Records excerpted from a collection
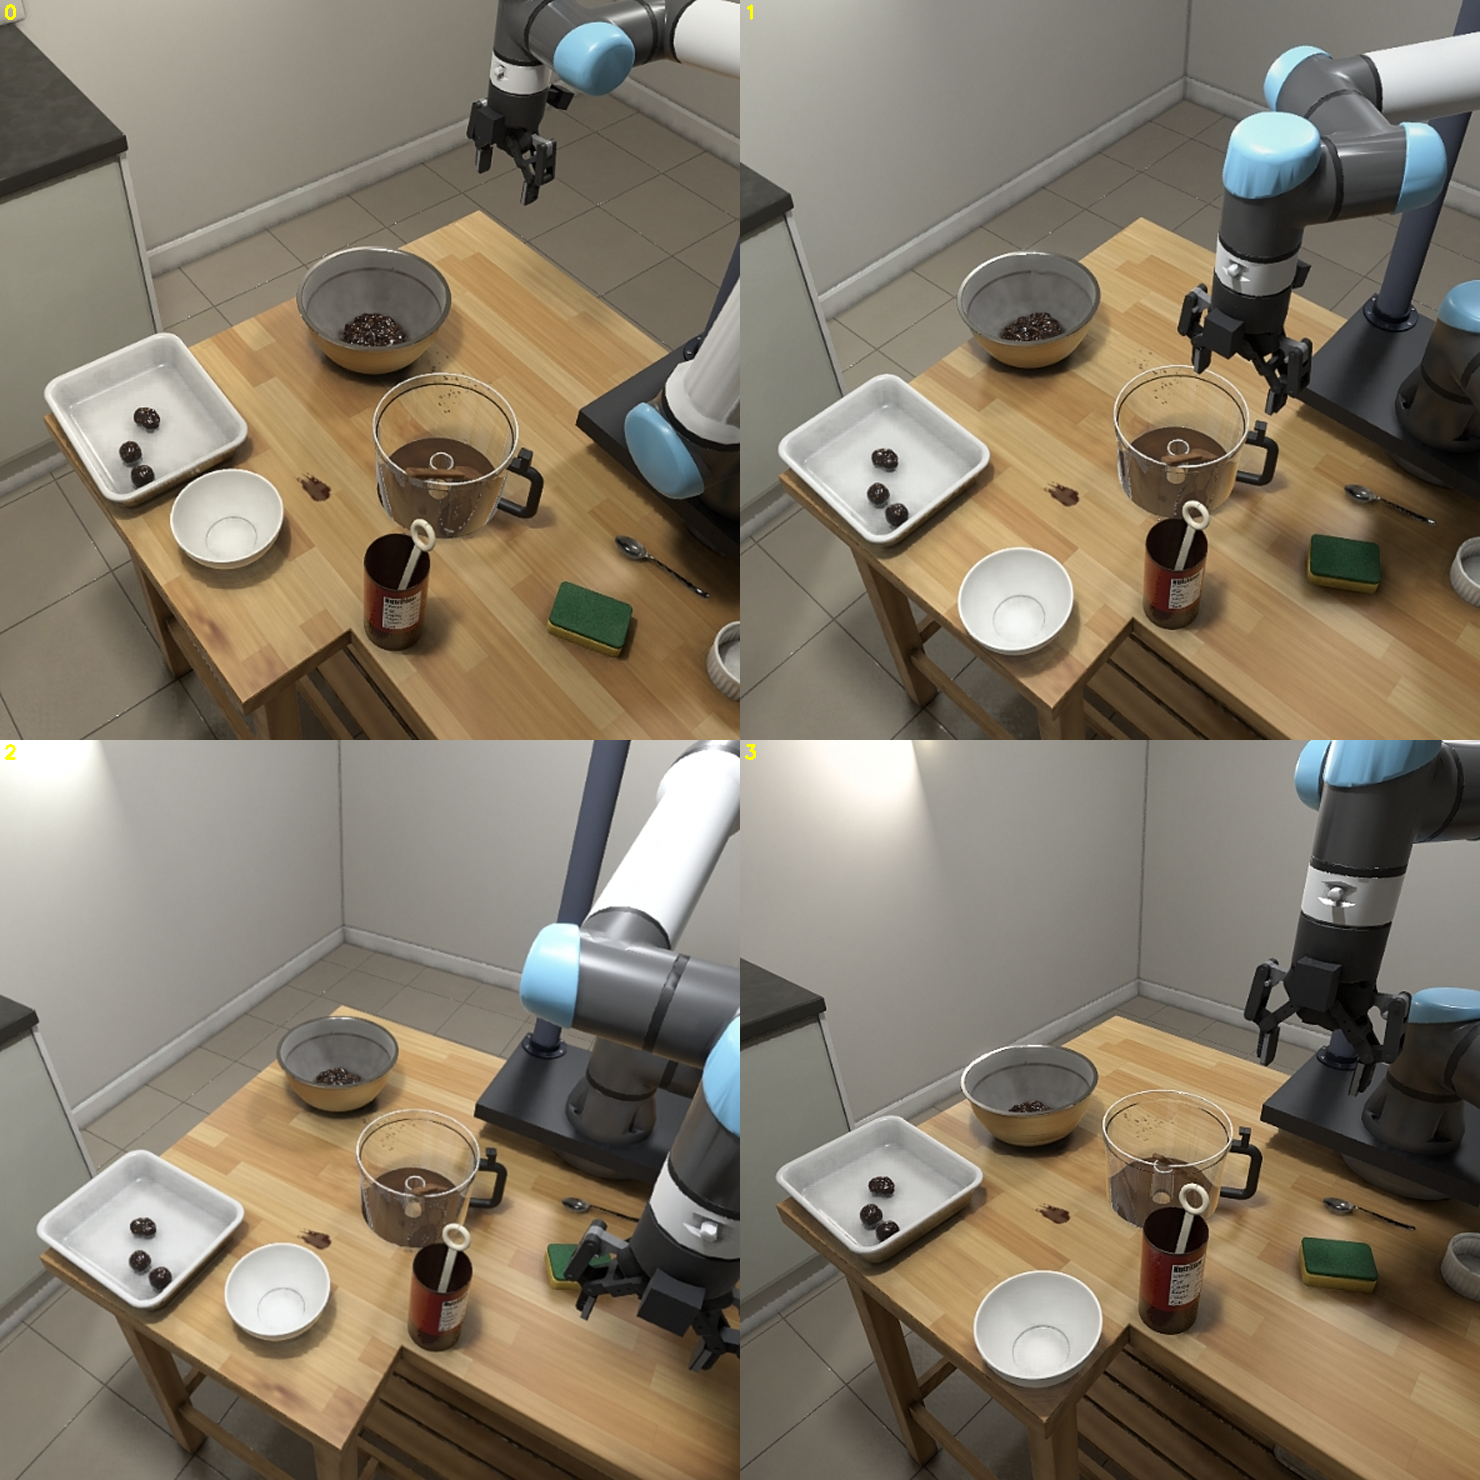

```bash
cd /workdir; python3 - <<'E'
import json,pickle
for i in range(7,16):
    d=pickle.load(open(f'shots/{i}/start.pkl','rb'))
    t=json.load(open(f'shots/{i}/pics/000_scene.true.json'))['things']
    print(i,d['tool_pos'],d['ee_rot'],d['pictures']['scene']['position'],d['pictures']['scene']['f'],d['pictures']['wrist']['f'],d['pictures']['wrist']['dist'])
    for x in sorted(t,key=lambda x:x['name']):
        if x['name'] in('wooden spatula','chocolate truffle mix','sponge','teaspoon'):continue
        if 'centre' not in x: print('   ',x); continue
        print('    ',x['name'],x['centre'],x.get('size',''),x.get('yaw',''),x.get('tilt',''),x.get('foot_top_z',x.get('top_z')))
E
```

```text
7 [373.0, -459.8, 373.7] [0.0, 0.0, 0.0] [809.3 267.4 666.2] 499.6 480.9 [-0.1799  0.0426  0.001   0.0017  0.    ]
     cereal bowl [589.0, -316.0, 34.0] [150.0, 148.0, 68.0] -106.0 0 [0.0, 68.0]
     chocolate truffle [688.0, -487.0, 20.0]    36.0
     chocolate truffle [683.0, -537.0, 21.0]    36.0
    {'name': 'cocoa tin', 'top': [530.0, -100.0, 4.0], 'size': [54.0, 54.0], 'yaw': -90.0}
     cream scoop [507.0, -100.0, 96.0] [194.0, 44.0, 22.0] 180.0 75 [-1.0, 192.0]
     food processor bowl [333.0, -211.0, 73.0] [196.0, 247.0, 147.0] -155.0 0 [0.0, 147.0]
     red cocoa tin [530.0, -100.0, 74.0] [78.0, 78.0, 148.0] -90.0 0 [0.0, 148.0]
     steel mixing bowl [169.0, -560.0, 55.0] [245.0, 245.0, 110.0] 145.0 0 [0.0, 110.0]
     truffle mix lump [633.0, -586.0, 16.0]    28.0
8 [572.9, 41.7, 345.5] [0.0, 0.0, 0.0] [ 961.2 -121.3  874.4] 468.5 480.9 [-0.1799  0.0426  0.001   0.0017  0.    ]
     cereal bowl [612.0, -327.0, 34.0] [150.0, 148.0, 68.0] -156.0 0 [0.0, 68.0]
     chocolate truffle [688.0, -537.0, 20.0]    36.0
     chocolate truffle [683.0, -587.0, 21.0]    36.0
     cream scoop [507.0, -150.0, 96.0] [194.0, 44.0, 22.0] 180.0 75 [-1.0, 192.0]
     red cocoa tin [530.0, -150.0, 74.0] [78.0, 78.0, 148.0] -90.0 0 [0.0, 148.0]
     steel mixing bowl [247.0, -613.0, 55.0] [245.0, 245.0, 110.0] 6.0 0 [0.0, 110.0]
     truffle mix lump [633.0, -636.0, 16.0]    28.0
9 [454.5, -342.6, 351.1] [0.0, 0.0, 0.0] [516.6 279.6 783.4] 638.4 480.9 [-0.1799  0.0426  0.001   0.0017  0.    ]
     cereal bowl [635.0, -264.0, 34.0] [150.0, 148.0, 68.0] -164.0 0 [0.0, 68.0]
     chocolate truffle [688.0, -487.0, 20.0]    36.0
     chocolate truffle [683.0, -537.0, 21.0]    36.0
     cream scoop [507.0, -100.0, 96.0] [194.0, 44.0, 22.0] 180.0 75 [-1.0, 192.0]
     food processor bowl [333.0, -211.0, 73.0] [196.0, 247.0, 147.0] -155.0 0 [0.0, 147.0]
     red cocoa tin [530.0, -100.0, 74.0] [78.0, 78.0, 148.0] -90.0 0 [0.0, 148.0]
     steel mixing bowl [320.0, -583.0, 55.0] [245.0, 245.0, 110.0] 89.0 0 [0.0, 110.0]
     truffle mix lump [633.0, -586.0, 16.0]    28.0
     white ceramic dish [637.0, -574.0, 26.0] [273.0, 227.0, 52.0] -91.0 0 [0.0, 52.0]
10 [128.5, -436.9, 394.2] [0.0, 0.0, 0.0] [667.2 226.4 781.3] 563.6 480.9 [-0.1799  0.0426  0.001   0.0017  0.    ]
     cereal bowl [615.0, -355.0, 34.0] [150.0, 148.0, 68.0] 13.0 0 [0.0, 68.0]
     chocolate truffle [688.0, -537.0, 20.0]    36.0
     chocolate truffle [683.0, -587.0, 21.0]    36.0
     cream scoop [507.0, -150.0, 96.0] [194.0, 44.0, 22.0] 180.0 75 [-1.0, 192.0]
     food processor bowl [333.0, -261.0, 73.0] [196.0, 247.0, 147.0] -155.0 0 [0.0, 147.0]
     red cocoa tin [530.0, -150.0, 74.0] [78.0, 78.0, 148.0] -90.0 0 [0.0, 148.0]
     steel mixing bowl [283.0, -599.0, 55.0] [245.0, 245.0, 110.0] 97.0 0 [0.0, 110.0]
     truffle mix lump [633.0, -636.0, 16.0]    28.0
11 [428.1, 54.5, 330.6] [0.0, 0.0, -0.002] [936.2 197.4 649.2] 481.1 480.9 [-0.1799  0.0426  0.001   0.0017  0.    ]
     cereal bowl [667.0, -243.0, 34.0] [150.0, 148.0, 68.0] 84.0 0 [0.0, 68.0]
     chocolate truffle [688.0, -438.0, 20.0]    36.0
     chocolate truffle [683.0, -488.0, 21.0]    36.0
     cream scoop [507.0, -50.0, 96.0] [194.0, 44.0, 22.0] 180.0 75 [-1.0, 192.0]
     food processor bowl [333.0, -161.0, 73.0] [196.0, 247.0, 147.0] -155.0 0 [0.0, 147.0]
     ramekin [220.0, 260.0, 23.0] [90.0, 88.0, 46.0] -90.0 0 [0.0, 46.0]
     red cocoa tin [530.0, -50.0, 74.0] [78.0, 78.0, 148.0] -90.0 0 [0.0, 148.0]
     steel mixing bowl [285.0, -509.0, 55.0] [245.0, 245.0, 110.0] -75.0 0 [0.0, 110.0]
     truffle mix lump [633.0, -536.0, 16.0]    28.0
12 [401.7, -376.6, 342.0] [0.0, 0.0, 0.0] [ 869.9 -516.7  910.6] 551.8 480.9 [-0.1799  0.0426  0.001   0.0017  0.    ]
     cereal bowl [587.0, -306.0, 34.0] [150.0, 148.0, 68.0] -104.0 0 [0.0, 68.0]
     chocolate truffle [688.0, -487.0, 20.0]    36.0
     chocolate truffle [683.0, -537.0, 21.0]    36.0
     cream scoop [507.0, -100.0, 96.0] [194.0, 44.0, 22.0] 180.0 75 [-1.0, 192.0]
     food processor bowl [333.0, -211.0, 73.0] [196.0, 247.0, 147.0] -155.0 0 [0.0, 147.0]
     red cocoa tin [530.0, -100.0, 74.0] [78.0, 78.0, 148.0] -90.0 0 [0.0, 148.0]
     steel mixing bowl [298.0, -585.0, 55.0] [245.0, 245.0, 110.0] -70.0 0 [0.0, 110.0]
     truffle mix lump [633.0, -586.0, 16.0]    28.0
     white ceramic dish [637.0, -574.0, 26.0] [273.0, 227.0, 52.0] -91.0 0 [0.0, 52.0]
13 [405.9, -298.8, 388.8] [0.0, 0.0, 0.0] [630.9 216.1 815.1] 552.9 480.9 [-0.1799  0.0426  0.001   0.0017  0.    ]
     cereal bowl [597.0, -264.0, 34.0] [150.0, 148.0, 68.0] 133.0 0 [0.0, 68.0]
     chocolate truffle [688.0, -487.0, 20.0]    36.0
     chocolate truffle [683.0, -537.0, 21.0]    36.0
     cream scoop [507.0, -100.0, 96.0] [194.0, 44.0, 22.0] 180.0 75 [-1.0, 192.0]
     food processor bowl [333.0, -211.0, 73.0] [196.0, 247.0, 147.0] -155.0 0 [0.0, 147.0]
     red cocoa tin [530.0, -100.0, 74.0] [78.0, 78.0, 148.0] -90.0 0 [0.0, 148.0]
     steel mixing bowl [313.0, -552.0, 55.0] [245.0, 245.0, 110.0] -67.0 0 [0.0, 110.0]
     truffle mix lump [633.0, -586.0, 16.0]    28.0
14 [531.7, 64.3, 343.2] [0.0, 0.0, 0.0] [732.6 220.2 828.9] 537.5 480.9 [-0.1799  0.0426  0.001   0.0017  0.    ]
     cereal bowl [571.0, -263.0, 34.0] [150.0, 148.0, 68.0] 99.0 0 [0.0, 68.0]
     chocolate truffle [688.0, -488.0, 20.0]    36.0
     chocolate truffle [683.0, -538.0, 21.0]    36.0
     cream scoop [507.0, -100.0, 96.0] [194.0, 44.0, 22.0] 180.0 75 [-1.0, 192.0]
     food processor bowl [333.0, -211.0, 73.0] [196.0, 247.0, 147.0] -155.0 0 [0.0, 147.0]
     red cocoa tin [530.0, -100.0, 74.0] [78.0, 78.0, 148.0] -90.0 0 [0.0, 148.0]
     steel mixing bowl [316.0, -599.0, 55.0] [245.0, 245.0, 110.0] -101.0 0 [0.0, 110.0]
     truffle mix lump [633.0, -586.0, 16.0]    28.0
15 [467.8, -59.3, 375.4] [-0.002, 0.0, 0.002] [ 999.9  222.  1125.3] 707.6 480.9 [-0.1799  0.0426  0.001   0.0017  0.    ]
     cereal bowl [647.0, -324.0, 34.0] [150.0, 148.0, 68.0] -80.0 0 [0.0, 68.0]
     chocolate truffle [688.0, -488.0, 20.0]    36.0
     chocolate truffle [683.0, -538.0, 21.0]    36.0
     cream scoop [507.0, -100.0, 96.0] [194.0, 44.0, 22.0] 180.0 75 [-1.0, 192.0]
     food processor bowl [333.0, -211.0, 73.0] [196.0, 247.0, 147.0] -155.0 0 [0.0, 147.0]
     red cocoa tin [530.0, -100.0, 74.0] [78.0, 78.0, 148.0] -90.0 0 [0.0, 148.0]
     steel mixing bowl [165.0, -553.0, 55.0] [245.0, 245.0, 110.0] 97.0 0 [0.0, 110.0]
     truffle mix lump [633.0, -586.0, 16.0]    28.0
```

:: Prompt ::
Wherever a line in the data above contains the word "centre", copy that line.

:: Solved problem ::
        if 'centre' not in x: print('   ',x); continue
        print('    ',x['name'],x['centre'],x.get('size',''),x.get('yaw',''),x.get('tilt',''),x.get('foot_top_z',x.get('top_z')))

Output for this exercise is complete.